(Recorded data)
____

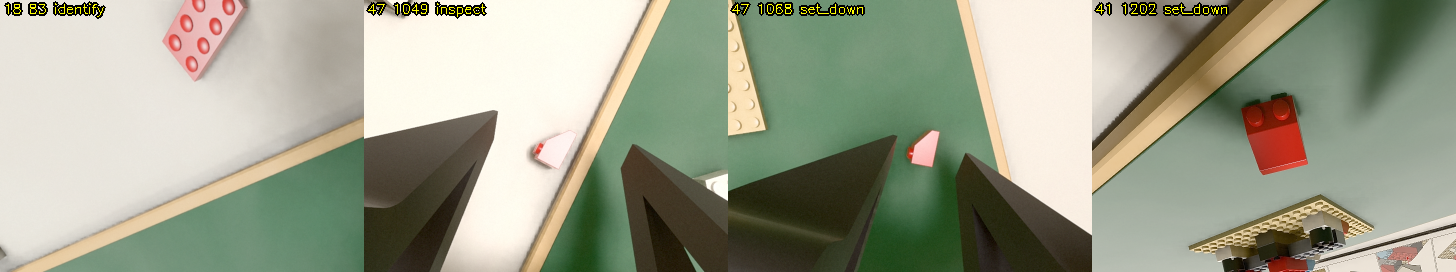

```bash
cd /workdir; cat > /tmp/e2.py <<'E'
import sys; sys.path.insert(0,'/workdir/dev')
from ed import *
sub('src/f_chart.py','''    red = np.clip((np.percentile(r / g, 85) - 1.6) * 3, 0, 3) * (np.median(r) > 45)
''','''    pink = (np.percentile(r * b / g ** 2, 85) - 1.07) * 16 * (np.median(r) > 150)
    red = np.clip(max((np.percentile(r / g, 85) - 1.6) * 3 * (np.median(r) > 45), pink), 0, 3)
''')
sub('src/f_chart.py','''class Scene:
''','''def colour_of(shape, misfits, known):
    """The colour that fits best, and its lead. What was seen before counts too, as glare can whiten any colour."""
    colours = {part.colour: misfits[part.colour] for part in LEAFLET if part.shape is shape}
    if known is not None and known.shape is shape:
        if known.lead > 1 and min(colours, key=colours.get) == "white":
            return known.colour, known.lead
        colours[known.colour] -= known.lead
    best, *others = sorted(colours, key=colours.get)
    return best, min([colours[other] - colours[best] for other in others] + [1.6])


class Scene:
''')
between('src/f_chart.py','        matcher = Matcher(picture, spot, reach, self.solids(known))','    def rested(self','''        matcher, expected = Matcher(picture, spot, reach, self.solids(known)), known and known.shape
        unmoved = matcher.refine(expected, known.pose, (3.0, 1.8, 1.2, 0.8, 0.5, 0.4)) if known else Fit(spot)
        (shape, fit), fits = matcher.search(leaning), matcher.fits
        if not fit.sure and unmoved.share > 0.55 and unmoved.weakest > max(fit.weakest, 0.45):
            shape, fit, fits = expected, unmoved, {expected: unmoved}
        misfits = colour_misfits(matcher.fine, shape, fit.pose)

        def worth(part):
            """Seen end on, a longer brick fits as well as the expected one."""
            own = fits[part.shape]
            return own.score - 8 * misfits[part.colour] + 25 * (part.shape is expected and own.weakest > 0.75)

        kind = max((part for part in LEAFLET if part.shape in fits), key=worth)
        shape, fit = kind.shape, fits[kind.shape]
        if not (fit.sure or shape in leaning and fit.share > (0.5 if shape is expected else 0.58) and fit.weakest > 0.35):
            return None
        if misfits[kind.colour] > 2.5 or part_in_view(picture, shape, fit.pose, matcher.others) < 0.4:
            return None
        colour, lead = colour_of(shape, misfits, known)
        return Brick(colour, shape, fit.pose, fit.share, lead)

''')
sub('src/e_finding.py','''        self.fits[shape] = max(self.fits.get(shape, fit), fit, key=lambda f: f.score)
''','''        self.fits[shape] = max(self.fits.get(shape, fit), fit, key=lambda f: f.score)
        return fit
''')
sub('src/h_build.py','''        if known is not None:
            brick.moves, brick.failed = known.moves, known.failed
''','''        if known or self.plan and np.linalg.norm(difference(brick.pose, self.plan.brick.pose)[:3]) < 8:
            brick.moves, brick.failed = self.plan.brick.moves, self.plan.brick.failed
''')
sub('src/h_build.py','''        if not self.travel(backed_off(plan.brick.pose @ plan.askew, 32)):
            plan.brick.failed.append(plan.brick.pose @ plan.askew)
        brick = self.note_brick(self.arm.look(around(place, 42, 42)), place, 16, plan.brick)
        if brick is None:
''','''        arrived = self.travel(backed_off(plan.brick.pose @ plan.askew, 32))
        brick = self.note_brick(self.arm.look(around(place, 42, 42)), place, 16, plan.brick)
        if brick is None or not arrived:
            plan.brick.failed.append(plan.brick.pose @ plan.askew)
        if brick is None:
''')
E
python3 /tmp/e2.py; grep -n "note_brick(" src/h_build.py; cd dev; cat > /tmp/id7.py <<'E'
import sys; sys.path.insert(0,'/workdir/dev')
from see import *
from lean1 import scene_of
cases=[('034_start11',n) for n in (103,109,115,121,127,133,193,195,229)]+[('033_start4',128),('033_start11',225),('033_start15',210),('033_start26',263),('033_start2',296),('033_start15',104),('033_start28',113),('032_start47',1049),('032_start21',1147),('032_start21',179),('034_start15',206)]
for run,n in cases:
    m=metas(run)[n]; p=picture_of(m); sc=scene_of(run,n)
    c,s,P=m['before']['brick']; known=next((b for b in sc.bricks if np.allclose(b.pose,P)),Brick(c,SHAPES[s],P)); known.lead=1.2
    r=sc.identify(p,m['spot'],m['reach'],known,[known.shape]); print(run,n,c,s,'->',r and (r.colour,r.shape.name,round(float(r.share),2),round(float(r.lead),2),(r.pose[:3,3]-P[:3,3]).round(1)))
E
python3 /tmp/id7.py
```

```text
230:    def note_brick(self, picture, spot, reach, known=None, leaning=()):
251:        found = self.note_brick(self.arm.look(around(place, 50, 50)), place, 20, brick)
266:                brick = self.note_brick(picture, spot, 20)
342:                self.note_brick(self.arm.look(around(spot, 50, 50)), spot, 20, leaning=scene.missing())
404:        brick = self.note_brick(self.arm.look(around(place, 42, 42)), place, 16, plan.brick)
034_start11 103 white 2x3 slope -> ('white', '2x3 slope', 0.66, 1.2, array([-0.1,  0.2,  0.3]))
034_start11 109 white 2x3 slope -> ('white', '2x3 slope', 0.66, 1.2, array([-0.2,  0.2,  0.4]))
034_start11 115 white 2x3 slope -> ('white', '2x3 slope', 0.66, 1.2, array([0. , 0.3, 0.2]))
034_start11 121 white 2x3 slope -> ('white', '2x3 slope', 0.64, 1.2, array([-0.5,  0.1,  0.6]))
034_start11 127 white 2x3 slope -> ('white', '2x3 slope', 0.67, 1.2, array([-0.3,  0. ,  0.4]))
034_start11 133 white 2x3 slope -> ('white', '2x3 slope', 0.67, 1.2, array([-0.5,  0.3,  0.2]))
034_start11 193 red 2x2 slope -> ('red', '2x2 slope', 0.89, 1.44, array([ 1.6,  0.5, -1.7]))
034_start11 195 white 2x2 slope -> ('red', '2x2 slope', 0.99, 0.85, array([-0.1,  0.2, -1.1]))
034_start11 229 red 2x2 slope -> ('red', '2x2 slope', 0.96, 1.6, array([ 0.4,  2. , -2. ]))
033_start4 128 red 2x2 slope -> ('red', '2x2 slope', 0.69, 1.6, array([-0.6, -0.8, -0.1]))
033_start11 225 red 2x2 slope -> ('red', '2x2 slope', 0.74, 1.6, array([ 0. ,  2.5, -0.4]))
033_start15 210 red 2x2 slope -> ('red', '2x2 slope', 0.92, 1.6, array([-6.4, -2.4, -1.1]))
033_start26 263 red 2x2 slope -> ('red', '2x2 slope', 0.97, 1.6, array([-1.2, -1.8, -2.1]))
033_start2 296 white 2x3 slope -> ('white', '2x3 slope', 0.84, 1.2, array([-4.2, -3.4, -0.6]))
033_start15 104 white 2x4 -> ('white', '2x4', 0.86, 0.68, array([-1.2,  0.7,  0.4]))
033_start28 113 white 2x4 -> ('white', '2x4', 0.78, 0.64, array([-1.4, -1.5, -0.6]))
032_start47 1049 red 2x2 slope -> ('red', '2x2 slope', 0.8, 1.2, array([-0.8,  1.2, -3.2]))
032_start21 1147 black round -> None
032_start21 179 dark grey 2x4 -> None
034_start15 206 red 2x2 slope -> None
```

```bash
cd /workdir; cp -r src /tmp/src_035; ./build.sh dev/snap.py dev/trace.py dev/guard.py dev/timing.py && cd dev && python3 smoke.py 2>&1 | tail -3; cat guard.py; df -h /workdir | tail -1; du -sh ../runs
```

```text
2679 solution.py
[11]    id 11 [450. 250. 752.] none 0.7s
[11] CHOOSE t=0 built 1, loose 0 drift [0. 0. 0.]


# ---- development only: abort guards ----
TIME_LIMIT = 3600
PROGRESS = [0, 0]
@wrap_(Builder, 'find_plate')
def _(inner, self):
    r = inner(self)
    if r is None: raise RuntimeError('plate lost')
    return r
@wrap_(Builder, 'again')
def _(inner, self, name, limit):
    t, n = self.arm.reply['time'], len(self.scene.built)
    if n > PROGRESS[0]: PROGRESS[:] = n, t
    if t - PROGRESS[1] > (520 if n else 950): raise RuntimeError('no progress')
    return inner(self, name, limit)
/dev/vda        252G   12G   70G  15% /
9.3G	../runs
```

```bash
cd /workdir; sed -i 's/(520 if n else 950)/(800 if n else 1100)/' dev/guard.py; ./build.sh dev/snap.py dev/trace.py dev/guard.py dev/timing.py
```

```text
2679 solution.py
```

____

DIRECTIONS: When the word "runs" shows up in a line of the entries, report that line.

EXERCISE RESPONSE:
cd /workdir; cp -r src /tmp/src_035; ./build.sh dev/snap.py dev/trace.py dev/guard.py dev/timing.py && cd dev && python3 smoke.py 2>&1 | tail -3; cat guard.py; df -h /workdir | tail -1; du -sh ../runs
9.3G	../runs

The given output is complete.